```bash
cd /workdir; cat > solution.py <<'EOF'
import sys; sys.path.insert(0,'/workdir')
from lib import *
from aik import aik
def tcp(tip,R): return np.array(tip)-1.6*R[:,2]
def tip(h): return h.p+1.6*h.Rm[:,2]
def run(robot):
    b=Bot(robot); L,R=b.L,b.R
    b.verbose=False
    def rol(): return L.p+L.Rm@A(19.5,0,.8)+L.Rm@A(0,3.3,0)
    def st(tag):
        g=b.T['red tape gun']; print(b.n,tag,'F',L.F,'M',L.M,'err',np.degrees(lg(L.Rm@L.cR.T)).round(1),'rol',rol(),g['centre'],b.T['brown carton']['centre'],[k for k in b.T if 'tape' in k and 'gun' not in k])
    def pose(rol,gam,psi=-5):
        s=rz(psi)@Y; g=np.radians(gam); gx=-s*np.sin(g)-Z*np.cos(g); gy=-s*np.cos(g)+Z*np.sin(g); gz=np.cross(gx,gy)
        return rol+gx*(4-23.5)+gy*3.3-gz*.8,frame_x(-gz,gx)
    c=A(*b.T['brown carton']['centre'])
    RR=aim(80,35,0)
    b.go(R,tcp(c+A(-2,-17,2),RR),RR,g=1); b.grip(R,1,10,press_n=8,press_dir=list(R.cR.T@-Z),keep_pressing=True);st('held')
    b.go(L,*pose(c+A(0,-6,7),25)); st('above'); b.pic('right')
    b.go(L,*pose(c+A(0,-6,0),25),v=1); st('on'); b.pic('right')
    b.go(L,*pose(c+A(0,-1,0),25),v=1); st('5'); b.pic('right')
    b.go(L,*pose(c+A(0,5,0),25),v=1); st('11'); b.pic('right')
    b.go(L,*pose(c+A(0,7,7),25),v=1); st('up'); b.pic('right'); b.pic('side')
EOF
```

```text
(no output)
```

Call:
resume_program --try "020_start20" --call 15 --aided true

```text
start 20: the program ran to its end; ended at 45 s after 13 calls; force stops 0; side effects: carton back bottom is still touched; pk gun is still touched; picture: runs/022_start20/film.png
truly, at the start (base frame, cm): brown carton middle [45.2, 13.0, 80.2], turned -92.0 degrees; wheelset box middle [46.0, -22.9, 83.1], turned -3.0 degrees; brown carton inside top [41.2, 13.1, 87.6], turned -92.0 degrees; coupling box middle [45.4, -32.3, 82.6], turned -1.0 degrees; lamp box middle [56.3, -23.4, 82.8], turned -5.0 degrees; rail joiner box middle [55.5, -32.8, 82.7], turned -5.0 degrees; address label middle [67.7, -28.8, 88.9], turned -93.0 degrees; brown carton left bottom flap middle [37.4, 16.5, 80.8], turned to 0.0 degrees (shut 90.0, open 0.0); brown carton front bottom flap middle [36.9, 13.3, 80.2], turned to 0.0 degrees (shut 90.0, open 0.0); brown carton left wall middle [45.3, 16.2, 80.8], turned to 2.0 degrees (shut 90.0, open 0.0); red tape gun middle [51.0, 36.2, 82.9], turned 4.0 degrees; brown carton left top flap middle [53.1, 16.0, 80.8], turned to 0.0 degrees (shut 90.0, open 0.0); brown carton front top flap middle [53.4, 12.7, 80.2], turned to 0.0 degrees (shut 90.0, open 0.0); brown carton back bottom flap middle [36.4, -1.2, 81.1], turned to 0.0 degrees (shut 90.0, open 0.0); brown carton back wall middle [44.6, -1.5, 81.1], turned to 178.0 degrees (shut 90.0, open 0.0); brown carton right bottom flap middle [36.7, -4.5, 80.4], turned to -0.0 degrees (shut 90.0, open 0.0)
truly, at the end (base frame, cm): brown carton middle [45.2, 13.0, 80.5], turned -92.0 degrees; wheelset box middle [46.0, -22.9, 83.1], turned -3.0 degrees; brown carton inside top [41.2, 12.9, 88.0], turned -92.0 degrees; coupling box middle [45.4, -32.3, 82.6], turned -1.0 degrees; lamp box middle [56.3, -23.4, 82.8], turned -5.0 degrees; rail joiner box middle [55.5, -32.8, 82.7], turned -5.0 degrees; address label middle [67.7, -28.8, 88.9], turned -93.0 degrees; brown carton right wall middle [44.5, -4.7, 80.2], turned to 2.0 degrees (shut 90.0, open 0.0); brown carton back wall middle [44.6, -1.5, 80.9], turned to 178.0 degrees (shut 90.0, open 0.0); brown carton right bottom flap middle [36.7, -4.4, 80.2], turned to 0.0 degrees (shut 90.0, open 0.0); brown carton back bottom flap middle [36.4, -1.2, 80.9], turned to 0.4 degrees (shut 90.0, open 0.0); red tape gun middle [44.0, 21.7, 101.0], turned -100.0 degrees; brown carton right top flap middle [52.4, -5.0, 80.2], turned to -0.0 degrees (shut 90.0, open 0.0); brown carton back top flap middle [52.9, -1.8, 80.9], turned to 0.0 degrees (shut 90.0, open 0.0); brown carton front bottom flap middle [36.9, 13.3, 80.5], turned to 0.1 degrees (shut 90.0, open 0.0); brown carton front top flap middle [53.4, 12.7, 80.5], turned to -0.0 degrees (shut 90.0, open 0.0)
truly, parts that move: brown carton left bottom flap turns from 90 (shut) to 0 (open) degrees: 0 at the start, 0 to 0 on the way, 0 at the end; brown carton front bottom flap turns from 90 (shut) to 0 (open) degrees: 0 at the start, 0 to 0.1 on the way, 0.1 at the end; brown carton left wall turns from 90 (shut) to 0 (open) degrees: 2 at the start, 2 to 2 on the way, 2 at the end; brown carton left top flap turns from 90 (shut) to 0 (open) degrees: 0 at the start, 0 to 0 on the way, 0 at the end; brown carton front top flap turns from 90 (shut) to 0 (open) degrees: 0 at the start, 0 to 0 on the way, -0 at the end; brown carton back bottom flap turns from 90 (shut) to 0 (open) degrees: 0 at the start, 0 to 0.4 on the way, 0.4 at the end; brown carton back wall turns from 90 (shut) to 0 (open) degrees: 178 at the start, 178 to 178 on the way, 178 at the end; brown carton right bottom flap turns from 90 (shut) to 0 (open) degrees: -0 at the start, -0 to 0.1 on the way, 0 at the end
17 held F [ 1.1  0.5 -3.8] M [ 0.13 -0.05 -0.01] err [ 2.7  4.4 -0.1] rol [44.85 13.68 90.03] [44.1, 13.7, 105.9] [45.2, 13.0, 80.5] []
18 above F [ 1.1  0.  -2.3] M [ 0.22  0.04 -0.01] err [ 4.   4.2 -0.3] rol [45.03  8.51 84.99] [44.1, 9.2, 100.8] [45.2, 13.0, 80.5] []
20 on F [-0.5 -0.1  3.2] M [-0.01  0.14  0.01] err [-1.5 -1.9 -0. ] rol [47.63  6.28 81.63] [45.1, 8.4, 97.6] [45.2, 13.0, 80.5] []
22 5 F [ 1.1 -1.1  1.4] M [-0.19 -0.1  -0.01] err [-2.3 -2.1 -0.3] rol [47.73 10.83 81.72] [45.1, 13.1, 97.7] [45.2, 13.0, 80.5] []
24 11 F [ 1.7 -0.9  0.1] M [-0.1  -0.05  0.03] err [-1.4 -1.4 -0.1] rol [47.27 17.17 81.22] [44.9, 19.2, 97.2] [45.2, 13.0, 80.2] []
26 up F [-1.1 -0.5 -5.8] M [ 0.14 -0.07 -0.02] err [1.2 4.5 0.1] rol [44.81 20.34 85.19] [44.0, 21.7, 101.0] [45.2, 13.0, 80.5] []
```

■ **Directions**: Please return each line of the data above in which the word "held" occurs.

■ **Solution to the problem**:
    b.go(R,tcp(c+A(-2,-17,2),RR),RR,g=1); b.grip(R,1,10,press_n=8,press_dir=list(R.cR.T@-Z),keep_pressing=True);st('held')
17 held F [ 1.1  0.5 -3.8] M [ 0.13 -0.05 -0.01] err [ 2.7  4.4 -0.1] rol [44.85 13.68 90.03] [44.1, 13.7, 105.9] [45.2, 13.0, 80.5] []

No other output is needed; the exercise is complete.